The words blurred, and Sarah looked up at the moon and blinked back her tears. Then she read on:
Sweetheart, the thing you should know about this disease is that I’m happy in the world my failing mind has created. Time means nothing to me. Whether I see you and Julie every day or only once in a blue moon, it’s all one and the same. I suppose this alternate reality is God’s way of compensating for the dreadful loss.
Sarah glimpsed the brilliant mind she’d taken for granted. All her life she’d had access to a fount of wisdom and knowledge, and she hadn’t fully appreciated it until she’d lost it.
I want you and Julie to find a reputable place for me staffed with compassionate nurses. It wouldn’t hurt if they’re pretty, either.
The old Dr. Sloan was shining through, and Sarah smiled through her tears.
This is the last thing I’ll ever ask you to do, Sarah. Don’t be noble and sacrifice yourself. Put me in a home! I mean that. No matter what happens remember, Sarah…tell Julie, too…I’ll be loving you, always.

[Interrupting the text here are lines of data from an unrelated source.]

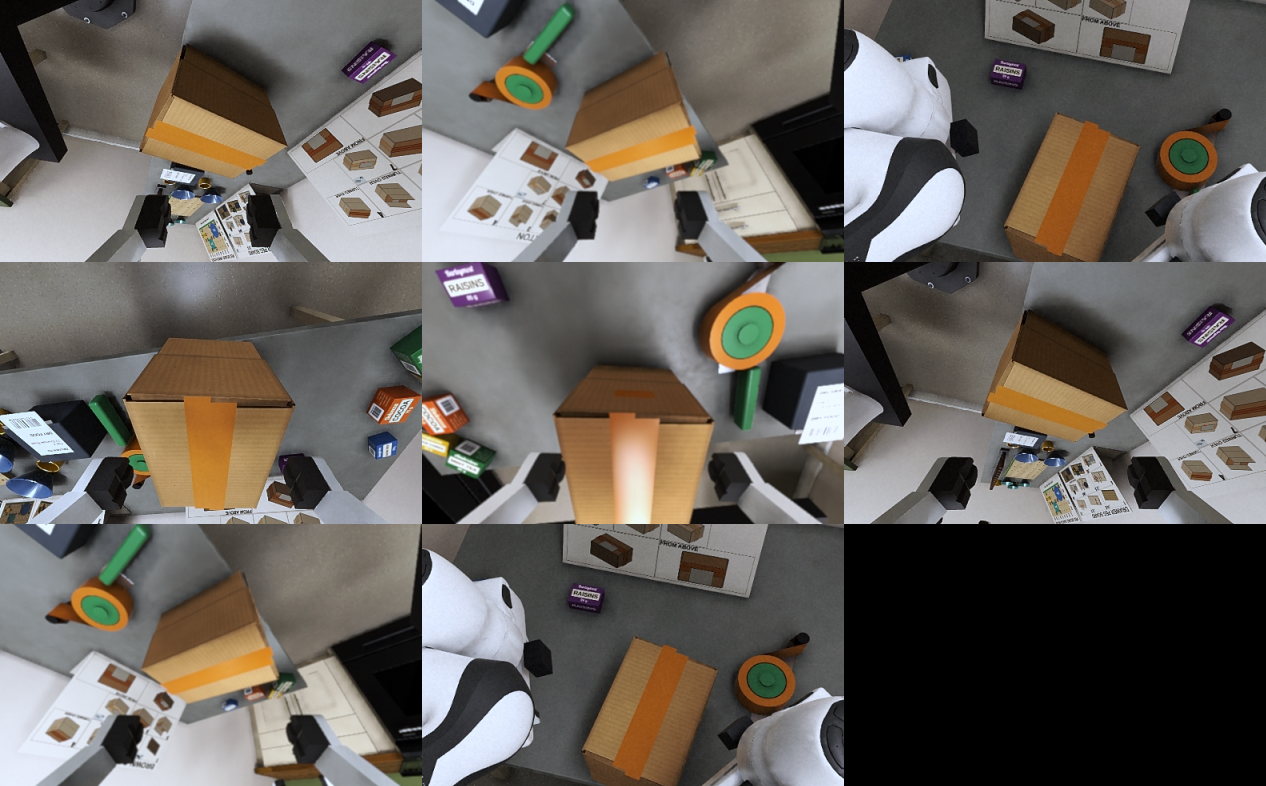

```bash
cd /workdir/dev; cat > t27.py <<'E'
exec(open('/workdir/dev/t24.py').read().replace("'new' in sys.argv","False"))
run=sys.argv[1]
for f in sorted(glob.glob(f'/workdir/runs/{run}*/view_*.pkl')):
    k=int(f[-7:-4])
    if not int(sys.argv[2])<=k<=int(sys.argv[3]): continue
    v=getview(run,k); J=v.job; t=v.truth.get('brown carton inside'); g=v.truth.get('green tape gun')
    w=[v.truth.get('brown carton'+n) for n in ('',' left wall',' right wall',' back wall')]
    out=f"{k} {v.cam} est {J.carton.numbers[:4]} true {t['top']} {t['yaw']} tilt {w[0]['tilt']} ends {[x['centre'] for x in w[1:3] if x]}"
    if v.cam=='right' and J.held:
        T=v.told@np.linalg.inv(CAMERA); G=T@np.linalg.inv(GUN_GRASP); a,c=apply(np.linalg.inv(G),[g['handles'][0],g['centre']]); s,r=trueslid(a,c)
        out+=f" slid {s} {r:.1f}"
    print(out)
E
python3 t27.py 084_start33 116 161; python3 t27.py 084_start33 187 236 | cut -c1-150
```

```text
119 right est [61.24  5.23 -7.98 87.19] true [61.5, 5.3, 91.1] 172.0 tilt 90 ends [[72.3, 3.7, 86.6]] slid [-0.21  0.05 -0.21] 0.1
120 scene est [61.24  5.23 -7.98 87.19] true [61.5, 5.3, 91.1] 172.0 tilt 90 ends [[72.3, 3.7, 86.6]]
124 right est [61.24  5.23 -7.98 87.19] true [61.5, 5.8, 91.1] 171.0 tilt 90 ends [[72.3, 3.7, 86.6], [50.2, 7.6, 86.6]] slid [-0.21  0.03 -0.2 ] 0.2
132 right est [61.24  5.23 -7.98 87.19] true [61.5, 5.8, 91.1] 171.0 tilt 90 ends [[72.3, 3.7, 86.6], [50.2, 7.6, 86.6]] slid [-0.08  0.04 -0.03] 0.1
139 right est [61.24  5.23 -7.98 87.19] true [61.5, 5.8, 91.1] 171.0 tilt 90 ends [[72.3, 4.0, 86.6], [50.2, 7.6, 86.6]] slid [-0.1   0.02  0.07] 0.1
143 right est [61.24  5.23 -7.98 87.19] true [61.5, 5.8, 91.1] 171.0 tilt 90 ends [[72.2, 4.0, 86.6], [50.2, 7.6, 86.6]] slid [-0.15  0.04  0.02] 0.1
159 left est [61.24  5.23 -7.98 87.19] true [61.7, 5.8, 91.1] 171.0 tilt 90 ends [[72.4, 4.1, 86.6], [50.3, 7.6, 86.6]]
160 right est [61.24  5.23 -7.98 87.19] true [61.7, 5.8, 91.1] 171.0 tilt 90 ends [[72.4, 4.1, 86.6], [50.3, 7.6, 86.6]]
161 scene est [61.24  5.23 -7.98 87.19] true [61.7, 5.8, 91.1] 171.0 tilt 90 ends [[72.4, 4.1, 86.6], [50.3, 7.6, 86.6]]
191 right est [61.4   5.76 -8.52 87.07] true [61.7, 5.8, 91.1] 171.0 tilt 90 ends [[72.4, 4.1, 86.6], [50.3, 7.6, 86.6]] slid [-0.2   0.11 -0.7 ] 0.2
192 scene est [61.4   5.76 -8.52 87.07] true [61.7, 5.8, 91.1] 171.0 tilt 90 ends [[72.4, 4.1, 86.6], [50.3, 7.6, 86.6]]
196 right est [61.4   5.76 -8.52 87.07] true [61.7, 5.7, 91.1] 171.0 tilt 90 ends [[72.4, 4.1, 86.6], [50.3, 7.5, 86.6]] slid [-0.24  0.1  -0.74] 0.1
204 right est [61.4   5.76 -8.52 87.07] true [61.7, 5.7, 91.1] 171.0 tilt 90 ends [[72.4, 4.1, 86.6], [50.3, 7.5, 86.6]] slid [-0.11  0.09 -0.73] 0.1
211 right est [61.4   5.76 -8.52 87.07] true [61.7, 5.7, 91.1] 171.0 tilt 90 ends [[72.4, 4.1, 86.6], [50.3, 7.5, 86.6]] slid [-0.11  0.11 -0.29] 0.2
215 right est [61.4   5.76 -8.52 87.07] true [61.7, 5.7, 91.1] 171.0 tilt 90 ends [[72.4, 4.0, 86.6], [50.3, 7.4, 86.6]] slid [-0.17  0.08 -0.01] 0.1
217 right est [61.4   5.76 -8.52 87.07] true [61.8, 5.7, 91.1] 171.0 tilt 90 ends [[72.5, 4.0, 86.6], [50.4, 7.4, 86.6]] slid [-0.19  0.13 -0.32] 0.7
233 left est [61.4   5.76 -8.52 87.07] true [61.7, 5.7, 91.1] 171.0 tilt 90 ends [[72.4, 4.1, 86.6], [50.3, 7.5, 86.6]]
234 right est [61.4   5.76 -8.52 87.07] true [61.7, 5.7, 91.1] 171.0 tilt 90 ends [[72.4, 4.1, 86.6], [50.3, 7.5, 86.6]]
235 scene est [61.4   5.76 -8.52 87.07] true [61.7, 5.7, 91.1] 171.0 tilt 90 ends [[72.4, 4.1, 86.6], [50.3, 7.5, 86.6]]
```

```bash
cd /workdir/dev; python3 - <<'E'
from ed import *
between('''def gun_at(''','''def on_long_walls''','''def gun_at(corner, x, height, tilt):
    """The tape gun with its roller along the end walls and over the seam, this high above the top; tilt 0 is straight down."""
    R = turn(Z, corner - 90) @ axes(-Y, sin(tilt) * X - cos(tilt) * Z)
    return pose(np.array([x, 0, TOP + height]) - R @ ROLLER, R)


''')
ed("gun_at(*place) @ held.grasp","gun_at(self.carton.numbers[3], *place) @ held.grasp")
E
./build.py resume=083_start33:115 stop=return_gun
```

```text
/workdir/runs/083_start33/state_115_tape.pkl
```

The tinkly sound of the music echoed his last refrain. Sarah closed her eyes and hummed along with the song. “Always.”
“Let’s take a little stroll through the clouds. What do you say?” Jim glanced at his brother sitting in the copilot’s seat of the Baron.
“Go for it, pal. You know your way around the sky. Wish I could say the same thing for you on the ground.”
“Let it drop, Ben.”
The plane vanished into a thick cloud that looked like dirty banks of snow piled around them. Surrounded by the foglike thickness, Ben fell silent and Jim breathed a sigh of relief.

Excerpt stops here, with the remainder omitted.